К глупости относится также педантизм. Он происходит от того, что человек, питая мало доверия к собственному рассудку, не решается предоставлять ему в каждом отдельном случае непосредственное познание должного, всецело отдает его под опеку разума и хочет всюду руководиться последним, т. е. всегда исходить из общих понятий, правил, принципов и строго держаться их в жизни, в искусстве, даже в этическом поведении. Отсюда свойственная педантизму приверженность к форме, манере, выражению и слову, которые заменяют для него существо дела. Здесь скоро обнаруживается несовпадение понятия с действительностью, обнаруживается, что первое никогда не опускается до частностей, что его всеобщность и строгая определенность никогда не могут вполне подходить к тонким оттенкам и разнообразным модификациям реальности. Педант поэтому со своими общими принципами почти всегда оказывается в жизни слишком узким; он не умен, пошл, бесполезен; в искусстве, для которого понятие бесплодно, он создает жалкие порождения, мертвенные, натянутые, манерные. Даже в морали решимость поступать справедливо или благородно не всюду может осуществляться по отвлеченным принципам: во многих случаях бесконечно-тонкие оттенки обстоятельств вызывают необходимость в непосредственно вытекающем из характера выборе должного; между тем применение чисто-отвлеченных принципов, пригодных лишь в половину, отчасти дает ложные результаты, а отчасти совсем невозможно, так как они чужды индивидуальному характеру действующего лица, в чем-нибудь да проявляющему свою самобытность. Вот почему и бывают непоследовательности. Мы не можем вполне освободить Канта от упрека в поощрении к моральному педантизму, поскольку условием моральной ценности поступка он считает его происхождение из чисто-разумных отвлеченных принципов, помимо всякой склонности или минутного порыва. В таком упреке заключается и смысл шиллеровской эпиграммы «Угрызение совести». Когда, особенно в политических делах, речь идет о доктринерах, теоретиках, ученых и т. д., то имеются в виду [64] педанты, т. е. люди, которые знают вещи in abstracto, но не in concreto. Абстракция заключается в мысленном устранении частных определений: между тем на практике именно последние играют важную роль.
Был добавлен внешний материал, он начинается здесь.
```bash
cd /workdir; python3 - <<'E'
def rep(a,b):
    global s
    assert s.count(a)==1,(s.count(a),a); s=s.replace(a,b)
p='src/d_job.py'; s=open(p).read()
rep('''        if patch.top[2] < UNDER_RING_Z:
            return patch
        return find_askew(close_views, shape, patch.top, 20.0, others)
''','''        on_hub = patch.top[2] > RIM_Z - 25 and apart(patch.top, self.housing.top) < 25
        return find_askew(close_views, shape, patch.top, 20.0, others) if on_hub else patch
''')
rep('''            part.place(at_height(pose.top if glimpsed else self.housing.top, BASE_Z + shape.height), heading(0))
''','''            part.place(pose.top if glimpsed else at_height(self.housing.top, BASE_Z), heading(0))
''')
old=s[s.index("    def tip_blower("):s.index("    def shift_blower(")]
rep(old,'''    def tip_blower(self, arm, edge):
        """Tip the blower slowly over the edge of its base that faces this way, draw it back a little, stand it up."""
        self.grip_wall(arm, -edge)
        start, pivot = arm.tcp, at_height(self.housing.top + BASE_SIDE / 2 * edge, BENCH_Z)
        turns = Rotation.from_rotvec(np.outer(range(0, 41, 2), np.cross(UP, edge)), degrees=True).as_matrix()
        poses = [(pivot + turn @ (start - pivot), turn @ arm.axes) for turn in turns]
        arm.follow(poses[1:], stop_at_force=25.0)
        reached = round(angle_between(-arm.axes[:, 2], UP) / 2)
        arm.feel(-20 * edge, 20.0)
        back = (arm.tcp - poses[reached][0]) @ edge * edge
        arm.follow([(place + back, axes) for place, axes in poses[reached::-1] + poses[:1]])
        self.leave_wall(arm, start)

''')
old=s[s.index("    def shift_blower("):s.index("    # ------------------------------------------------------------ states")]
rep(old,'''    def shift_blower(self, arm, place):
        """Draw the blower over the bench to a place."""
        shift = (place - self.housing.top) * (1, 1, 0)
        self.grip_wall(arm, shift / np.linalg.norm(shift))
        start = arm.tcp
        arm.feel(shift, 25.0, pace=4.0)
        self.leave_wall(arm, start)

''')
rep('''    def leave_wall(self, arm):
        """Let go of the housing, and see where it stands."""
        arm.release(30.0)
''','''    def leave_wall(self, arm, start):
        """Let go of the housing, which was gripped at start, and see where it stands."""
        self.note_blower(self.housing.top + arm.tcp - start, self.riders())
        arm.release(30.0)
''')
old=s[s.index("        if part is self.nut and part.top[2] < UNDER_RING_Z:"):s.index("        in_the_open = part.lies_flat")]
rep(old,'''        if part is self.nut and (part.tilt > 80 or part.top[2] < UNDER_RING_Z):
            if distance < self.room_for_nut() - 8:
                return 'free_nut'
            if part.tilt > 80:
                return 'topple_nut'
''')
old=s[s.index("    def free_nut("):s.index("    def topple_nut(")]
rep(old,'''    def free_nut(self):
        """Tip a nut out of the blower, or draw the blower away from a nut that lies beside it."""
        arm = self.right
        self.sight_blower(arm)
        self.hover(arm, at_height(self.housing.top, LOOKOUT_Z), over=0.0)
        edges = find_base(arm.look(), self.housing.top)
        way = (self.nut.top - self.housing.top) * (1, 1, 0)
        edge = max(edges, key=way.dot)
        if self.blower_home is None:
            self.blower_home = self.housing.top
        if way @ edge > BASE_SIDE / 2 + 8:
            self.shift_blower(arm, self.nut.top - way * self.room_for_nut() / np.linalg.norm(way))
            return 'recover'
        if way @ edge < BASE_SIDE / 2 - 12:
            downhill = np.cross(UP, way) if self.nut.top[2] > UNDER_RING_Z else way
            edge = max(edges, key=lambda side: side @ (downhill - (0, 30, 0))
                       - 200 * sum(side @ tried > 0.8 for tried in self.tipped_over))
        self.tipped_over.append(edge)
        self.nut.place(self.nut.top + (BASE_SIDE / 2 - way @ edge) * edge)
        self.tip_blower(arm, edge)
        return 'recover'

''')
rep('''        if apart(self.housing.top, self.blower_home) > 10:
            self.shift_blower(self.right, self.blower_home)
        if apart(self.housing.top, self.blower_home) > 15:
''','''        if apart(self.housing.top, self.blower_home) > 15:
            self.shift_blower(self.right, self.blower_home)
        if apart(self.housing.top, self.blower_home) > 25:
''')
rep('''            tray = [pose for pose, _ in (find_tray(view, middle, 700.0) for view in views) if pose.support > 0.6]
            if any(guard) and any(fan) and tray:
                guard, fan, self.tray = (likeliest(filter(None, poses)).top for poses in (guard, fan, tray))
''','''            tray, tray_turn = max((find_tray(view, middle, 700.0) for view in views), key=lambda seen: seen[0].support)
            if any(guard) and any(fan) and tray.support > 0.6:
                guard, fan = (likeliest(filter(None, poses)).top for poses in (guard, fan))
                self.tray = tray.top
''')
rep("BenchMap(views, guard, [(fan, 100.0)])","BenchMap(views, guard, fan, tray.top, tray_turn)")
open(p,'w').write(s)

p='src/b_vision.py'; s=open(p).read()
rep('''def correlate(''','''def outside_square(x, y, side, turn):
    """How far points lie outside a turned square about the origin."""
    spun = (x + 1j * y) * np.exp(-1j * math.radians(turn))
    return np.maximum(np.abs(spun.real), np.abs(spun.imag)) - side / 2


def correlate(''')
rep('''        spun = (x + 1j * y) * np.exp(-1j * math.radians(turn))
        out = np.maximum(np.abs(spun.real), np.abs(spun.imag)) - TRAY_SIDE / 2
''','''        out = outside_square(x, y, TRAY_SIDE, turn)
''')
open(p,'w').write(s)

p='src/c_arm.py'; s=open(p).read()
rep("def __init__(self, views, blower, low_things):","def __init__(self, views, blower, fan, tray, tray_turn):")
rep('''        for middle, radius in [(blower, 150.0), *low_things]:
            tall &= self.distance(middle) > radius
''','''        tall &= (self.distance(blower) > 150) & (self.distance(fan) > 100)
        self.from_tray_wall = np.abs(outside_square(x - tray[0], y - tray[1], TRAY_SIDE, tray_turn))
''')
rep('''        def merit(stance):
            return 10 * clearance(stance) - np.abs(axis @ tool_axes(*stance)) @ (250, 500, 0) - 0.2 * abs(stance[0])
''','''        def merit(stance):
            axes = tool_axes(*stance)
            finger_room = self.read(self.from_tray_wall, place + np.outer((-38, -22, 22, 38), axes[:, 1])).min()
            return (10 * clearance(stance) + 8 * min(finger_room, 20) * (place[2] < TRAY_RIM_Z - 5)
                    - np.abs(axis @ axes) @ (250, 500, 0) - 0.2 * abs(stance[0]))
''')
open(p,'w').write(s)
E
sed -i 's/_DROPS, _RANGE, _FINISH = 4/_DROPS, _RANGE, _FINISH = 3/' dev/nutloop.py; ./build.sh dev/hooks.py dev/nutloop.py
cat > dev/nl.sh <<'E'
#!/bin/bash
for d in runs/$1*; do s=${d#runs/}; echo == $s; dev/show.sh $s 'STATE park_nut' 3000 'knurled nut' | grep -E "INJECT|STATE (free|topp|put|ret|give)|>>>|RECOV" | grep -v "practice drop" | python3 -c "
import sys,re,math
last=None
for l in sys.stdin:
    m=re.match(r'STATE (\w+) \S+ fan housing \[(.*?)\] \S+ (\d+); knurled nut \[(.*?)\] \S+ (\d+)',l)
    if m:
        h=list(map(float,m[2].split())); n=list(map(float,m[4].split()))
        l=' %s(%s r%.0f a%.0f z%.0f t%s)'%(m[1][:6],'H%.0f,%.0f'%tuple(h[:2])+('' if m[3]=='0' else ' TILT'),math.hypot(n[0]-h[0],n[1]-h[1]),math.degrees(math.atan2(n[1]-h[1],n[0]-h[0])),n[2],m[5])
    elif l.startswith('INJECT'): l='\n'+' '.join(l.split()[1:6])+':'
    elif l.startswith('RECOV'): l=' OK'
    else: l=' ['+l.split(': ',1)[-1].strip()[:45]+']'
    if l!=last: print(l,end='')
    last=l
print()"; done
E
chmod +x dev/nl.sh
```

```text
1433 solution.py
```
Для законченности теории надо упомянуть еще незаконный вид остроты — игру слов, calembourg, pun; сюда же относится и двусмысленность, l’équivoque, главная сфера которой — непристойность. Как острота насильственно подводит под одно понятие два очень различных реальных объекта, так игра слов, пользуюсь случайностью, облекает в одно слово два различных понятия: контраст возникает тот же, но только гораздо бледнее и поверхностнее, ибо его источник не в существе вещей, а лишь в случайности наименования. При остроте тождество — в понятии, различие — в действительности; при игре слов различие — в понятиях, а тождество — в действительности, представляемой звуком слова. Было бы несколько изысканно сравнение, что игра слов так относится к остроте, как парабола верхнего обращенного конуса к параболе нижнего. Словесное же недоразумение, или quid pro quo, — это невольный calembourg, и оно относится к последнему так, как глупость к остроумию; поэтому тугой на ухо, подобно глупцу, дает часто повод для смеха, и авторы плохих комедий для возбуждения смеха пользуются первым вместо последнего.

Я рассмотрел здесь смех только с психологической стороны; по отношению к физической отсылаю к сказанному в Парергах, т. II, гл. 6, § 96, стр. 134, перв. изд. (2 изд., § 98)[1].

Примечания править

  1. Сюда относится 8 гл. II-го тома.